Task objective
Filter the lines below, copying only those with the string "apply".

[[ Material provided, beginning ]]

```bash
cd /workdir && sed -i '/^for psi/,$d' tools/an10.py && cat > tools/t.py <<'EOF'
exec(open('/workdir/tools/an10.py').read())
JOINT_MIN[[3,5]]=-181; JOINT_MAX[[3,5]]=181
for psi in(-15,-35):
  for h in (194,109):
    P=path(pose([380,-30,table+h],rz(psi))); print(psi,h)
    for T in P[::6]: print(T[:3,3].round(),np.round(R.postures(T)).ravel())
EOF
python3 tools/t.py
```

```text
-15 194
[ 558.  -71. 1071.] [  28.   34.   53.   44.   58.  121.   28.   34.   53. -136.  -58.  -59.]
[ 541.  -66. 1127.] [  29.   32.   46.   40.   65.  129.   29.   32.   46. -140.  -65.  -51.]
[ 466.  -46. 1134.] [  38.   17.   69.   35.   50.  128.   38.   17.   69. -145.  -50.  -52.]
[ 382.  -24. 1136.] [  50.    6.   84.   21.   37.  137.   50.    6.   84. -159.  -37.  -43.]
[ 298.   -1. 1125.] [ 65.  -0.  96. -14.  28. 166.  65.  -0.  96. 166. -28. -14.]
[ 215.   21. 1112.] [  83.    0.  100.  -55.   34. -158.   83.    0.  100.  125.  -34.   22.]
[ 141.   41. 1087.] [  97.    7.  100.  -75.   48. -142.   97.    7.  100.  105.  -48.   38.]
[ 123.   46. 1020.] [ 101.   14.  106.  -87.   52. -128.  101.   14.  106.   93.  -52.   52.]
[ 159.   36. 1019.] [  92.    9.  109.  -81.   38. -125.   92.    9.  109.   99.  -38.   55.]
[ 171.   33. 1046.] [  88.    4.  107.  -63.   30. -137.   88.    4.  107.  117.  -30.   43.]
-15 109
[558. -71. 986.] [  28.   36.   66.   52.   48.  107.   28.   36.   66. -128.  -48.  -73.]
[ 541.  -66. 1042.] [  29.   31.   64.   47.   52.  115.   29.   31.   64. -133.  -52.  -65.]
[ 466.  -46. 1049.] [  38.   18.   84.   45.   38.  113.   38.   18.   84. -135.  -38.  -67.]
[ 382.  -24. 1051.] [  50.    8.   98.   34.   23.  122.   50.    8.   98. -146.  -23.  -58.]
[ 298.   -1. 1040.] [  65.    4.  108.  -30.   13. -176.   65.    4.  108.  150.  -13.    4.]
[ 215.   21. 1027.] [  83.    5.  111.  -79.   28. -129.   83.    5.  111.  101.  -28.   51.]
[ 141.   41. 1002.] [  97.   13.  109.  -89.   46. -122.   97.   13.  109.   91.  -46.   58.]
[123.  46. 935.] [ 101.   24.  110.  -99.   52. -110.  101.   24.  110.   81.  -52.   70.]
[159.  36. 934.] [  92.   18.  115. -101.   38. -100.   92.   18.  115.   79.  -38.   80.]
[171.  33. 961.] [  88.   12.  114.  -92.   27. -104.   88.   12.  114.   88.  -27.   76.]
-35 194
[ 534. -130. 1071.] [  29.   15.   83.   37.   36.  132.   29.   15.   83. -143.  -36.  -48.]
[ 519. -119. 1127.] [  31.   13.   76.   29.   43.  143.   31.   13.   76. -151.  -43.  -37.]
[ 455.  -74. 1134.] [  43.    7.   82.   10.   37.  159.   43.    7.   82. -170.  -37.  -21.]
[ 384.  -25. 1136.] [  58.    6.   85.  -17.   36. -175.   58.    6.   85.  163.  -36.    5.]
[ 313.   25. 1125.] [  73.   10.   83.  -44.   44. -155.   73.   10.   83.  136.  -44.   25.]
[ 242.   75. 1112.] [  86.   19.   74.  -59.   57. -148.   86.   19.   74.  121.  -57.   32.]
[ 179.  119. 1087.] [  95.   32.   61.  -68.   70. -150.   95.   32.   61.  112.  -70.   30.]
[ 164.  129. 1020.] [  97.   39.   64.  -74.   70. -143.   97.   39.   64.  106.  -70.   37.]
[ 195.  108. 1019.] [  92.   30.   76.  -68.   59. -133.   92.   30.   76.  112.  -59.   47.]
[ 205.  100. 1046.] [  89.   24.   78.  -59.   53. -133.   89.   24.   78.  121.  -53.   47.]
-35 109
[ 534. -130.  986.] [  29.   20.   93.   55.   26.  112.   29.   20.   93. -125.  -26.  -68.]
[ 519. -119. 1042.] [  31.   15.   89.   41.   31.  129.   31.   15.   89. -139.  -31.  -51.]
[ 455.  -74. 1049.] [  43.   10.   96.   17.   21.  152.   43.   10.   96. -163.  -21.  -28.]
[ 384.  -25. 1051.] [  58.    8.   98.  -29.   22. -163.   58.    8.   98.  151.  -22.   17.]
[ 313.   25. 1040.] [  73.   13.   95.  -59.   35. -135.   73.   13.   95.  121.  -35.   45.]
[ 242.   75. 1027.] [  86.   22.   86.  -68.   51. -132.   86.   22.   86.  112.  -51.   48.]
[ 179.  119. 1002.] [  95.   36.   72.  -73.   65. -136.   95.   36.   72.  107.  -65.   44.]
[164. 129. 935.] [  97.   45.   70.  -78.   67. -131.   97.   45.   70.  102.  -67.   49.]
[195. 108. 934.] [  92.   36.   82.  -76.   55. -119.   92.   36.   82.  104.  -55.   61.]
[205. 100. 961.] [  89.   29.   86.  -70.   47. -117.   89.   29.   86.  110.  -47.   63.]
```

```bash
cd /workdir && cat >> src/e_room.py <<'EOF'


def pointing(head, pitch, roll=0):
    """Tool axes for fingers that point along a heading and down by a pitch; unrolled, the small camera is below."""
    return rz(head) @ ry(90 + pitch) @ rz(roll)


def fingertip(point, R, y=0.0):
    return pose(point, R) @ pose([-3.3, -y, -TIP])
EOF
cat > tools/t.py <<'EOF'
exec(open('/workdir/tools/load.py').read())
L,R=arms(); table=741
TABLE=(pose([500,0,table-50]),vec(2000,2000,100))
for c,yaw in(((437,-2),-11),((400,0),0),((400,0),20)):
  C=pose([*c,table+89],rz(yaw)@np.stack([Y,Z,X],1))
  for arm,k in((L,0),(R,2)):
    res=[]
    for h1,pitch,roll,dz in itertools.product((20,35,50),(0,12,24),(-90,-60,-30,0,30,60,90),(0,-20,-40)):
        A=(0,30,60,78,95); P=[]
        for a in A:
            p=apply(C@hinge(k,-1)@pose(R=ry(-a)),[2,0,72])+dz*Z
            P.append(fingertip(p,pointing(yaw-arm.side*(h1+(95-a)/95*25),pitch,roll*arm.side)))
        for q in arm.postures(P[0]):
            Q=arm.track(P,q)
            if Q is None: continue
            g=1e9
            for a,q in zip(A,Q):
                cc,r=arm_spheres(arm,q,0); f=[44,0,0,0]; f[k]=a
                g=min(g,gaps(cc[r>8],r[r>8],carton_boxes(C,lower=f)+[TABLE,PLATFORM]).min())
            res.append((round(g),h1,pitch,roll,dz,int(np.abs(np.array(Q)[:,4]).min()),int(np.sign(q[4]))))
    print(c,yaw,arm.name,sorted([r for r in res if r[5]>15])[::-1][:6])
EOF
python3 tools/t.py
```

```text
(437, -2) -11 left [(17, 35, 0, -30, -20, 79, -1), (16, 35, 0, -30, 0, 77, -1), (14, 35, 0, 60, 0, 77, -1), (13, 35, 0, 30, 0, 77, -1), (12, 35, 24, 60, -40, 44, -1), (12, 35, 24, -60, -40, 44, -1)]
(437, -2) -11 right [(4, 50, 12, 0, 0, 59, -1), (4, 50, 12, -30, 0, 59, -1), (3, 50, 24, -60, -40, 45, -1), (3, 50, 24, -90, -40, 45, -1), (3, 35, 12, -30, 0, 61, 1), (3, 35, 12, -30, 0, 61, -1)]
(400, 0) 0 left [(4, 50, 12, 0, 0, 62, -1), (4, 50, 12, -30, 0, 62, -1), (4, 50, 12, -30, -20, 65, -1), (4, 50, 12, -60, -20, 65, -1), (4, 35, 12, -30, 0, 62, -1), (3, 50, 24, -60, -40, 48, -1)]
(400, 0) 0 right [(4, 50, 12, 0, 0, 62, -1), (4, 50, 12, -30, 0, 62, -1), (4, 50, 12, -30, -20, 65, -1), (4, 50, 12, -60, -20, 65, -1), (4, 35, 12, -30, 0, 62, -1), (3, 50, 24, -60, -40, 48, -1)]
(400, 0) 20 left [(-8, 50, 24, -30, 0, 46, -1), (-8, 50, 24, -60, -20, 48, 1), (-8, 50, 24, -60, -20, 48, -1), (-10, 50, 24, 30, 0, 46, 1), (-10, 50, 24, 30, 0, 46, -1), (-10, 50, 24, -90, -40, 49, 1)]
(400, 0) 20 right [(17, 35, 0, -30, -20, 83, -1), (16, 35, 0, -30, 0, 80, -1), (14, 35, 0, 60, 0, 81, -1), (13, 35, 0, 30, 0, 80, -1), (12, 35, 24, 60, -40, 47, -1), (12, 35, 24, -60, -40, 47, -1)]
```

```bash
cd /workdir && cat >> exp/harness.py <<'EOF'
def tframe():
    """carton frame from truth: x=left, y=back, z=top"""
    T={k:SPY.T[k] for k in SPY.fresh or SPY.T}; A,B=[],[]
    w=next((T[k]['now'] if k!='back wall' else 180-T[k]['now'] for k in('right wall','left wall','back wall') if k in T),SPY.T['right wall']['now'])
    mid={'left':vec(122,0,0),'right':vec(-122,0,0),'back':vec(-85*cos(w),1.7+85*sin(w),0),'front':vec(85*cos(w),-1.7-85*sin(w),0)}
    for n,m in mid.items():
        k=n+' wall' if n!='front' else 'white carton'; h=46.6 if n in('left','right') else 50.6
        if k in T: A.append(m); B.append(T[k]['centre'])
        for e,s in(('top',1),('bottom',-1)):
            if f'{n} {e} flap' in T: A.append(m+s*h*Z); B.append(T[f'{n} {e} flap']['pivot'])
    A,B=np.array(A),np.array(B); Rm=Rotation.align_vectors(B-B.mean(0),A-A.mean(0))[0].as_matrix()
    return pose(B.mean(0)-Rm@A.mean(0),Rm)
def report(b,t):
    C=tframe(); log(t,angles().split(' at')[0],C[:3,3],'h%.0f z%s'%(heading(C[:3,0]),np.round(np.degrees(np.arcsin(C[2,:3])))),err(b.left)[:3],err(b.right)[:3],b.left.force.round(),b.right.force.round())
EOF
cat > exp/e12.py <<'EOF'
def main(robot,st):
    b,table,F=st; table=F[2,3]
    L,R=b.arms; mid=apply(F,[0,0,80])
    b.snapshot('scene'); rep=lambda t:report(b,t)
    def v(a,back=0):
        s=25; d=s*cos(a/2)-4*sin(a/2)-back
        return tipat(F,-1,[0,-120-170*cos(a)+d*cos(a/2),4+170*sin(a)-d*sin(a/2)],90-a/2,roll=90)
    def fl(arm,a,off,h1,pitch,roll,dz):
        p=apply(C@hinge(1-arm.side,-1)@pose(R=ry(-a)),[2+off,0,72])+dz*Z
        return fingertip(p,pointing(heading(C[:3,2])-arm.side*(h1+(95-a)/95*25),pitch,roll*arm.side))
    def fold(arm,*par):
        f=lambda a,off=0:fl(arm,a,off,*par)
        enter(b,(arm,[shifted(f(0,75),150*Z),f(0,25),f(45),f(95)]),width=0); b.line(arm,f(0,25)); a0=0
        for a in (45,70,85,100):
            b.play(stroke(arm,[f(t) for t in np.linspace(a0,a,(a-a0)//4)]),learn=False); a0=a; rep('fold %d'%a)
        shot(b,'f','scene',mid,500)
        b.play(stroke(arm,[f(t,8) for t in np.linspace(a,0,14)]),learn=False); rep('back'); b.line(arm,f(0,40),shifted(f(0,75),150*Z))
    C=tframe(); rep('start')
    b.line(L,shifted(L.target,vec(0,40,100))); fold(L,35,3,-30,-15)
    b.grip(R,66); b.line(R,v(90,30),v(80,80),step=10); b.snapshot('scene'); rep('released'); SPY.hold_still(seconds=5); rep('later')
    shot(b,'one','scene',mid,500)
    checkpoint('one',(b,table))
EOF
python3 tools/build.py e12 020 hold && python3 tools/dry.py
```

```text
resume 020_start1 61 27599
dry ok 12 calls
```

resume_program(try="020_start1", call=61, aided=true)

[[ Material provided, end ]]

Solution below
            p=apply(C@hinge(k,-1)@pose(R=ry(-a)),[2,0,72])+dz*Z
    L,R=b.arms; mid=apply(F,[0,0,80])
        p=apply(C@hinge(1-arm.side,-1)@pose(R=ry(-a)),[2+off,0,72])+dz*Z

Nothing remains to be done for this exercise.